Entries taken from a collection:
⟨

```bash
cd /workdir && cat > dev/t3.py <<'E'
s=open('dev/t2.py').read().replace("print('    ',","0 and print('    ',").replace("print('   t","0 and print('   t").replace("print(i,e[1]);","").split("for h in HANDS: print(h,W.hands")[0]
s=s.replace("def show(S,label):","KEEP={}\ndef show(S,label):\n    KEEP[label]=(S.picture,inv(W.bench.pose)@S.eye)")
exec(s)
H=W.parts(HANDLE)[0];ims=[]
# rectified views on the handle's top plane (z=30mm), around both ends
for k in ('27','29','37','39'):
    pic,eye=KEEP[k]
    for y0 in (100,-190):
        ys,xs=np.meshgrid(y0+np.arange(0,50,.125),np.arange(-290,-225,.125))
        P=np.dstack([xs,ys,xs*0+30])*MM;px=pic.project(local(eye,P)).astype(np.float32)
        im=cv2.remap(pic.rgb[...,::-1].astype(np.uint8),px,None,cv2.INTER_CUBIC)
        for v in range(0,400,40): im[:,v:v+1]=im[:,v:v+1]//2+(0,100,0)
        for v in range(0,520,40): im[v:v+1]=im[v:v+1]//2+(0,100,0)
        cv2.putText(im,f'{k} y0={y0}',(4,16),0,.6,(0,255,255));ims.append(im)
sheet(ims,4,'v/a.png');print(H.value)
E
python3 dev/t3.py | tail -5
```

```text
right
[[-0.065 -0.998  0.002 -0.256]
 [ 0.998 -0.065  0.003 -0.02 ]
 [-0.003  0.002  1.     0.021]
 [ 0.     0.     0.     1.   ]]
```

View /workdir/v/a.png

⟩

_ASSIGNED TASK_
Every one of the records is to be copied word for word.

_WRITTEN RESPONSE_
```bash
cd /workdir && cat > dev/t3.py <<'E'
s=open('dev/t2.py').read().replace("print('    ',","0 and print('    ',").replace("print('   t","0 and print('   t").replace("print(i,e[1]);","").split("for h in HANDS: print(h,W.hands")[0]
s=s.replace("def show(S,label):","KEEP={}\ndef show(S,label):\n    KEEP[label]=(S.picture,inv(W.bench.pose)@S.eye)")
exec(s)
H=W.parts(HANDLE)[0];ims=[]
# rectified views on the handle's top plane (z=30mm), around both ends
for k in ('27','29','37','39'):
    pic,eye=KEEP[k]
    for y0 in (100,-190):
        ys,xs=np.meshgrid(y0+np.arange(0,50,.125),np.arange(-290,-225,.125))
        P=np.dstack([xs,ys,xs*0+30])*MM;px=pic.project(local(eye,P)).astype(np.float32)
        im=cv2.remap(pic.rgb[...,::-1].astype(np.uint8),px,None,cv2.INTER_CUBIC)
        for v in range(0,400,40): im[:,v:v+1]=im[:,v:v+1]//2+(0,100,0)
        for v in range(0,520,40): im[v:v+1]=im[v:v+1]//2+(0,100,0)
        cv2.putText(im,f'{k} y0={y0}',(4,16),0,.6,(0,255,255));ims.append(im)
sheet(ims,4,'v/a.png');print(H.value)
E
python3 dev/t3.py | tail -5
```

```text
right
[[-0.065 -0.998  0.002 -0.256]
 [ 0.998 -0.065  0.003 -0.02 ]
 [-0.003  0.002  1.     0.021]
 [ 0.     0.     0.     1.   ]]
```

View /workdir/v/a.png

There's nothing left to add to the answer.